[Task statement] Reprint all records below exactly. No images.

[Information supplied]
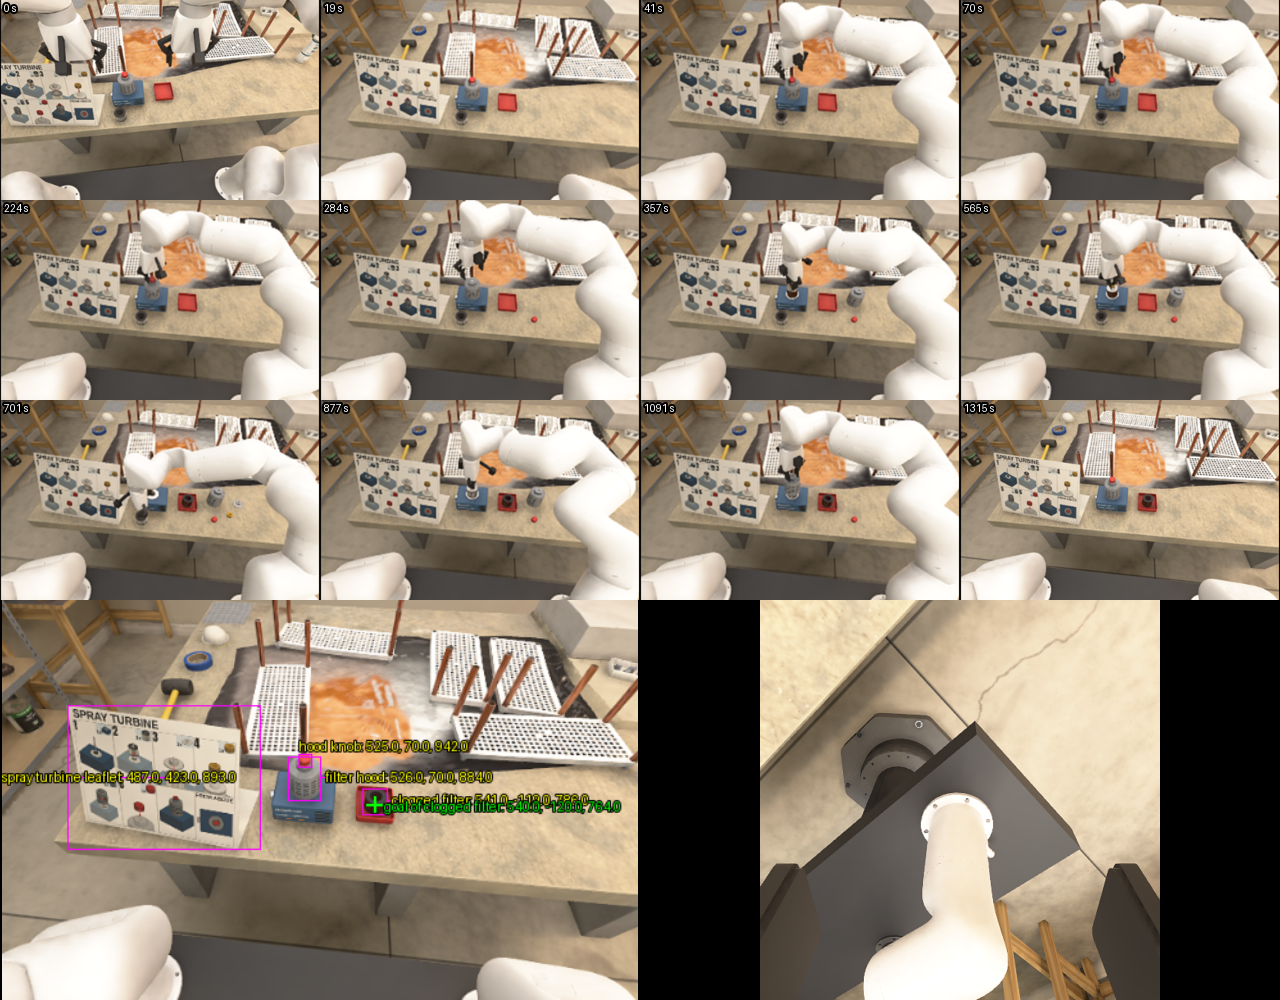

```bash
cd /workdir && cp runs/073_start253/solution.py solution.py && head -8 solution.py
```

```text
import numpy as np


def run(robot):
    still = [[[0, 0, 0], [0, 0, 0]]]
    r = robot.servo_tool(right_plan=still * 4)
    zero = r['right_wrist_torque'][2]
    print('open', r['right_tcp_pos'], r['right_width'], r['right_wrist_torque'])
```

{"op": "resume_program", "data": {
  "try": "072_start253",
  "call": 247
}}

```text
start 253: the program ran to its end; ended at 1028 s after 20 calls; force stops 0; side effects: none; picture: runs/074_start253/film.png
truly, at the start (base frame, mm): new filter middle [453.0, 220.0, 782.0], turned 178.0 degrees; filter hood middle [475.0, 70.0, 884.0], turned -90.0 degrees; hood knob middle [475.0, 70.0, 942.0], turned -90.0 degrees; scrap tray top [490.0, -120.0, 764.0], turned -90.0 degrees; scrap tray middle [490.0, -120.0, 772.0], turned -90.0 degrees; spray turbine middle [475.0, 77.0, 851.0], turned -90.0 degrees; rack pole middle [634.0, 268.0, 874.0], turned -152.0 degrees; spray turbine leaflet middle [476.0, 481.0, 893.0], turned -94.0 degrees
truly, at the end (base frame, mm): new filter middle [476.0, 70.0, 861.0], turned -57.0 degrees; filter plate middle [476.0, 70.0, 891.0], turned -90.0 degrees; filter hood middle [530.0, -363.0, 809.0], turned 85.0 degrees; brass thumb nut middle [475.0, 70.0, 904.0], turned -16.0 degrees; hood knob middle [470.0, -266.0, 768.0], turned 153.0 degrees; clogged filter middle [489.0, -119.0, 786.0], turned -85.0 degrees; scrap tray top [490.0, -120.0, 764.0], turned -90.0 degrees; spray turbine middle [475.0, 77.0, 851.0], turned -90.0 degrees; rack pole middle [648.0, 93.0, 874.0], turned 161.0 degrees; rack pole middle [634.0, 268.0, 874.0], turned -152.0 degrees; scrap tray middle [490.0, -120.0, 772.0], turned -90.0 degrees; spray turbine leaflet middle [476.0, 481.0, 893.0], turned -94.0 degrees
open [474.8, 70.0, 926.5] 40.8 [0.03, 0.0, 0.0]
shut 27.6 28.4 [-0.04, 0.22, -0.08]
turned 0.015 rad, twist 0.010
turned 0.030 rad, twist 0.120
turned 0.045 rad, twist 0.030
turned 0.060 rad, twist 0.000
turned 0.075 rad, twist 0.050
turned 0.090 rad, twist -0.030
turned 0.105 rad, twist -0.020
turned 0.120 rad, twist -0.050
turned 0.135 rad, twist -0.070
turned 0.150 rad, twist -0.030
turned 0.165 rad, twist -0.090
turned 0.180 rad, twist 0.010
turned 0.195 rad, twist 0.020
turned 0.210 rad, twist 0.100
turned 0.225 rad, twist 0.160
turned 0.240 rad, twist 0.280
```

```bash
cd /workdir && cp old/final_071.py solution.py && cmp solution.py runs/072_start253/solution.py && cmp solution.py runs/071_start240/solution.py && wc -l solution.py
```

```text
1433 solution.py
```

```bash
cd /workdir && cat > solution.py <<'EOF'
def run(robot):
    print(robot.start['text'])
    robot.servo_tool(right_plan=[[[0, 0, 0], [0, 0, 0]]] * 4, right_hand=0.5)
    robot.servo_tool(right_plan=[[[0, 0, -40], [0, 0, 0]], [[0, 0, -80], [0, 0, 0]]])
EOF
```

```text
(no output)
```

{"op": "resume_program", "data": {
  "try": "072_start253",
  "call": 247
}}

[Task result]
```bash
cd /workdir && cp runs/073_start253/solution.py solution.py && head -8 solution.py
```

```text
import numpy as np


def run(robot):
    still = [[[0, 0, 0], [0, 0, 0]]]
    r = robot.servo_tool(right_plan=still * 4)
    zero = r['right_wrist_torque'][2]
    print('open', r['right_tcp_pos'], r['right_width'], r['right_wrist_torque'])
```

{"op": "resume_program", "data": {
  "try": "072_start253",
  "call": 247
}}

```text
start 253: the program ran to its end; ended at 1028 s after 20 calls; force stops 0; side effects: none; picture: runs/074_start253/film.png
truly, at the start (base frame, mm): new filter middle [453.0, 220.0, 782.0], turned 178.0 degrees; filter hood middle [475.0, 70.0, 884.0], turned -90.0 degrees; hood knob middle [475.0, 70.0, 942.0], turned -90.0 degrees; scrap tray top [490.0, -120.0, 764.0], turned -90.0 degrees; scrap tray middle [490.0, -120.0, 772.0], turned -90.0 degrees; spray turbine middle [475.0, 77.0, 851.0], turned -90.0 degrees; rack pole middle [634.0, 268.0, 874.0], turned -152.0 degrees; spray turbine leaflet middle [476.0, 481.0, 893.0], turned -94.0 degrees
truly, at the end (base frame, mm): new filter middle [476.0, 70.0, 861.0], turned -57.0 degrees; filter plate middle [476.0, 70.0, 891.0], turned -90.0 degrees; filter hood middle [530.0, -363.0, 809.0], turned 85.0 degrees; brass thumb nut middle [475.0, 70.0, 904.0], turned -16.0 degrees; hood knob middle [470.0, -266.0, 768.0], turned 153.0 degrees; clogged filter middle [489.0, -119.0, 786.0], turned -85.0 degrees; scrap tray top [490.0, -120.0, 764.0], turned -90.0 degrees; spray turbine middle [475.0, 77.0, 851.0], turned -90.0 degrees; rack pole middle [648.0, 93.0, 874.0], turned 161.0 degrees; rack pole middle [634.0, 268.0, 874.0], turned -152.0 degrees; scrap tray middle [490.0, -120.0, 772.0], turned -90.0 degrees; spray turbine leaflet middle [476.0, 481.0, 893.0], turned -94.0 degrees
open [474.8, 70.0, 926.5] 40.8 [0.03, 0.0, 0.0]
shut 27.6 28.4 [-0.04, 0.22, -0.08]
turned 0.015 rad, twist 0.010
turned 0.030 rad, twist 0.120
turned 0.045 rad, twist 0.030
turned 0.060 rad, twist 0.000
turned 0.075 rad, twist 0.050
turned 0.090 rad, twist -0.030
turned 0.105 rad, twist -0.020
turned 0.120 rad, twist -0.050
turned 0.135 rad, twist -0.070
turned 0.150 rad, twist -0.030
turned 0.165 rad, twist -0.090
turned 0.180 rad, twist 0.010
turned 0.195 rad, twist 0.020
turned 0.210 rad, twist 0.100
turned 0.225 rad, twist 0.160
turned 0.240 rad, twist 0.280
```

```bash
cd /workdir && cp old/final_071.py solution.py && cmp solution.py runs/072_start253/solution.py && cmp solution.py runs/071_start240/solution.py && wc -l solution.py
```

```text
1433 solution.py
```

```bash
cd /workdir && cat > solution.py <<'EOF'
def run(robot):
    print(robot.start['text'])
    robot.servo_tool(right_plan=[[[0, 0, 0], [0, 0, 0]]] * 4, right_hand=0.5)
    robot.servo_tool(right_plan=[[[0, 0, -40], [0, 0, 0]], [[0, 0, -80], [0, 0, 0]]])
EOF
```

```text
(no output)
```

{"op": "resume_program", "data": {
  "try": "072_start253",
  "call": 247
}}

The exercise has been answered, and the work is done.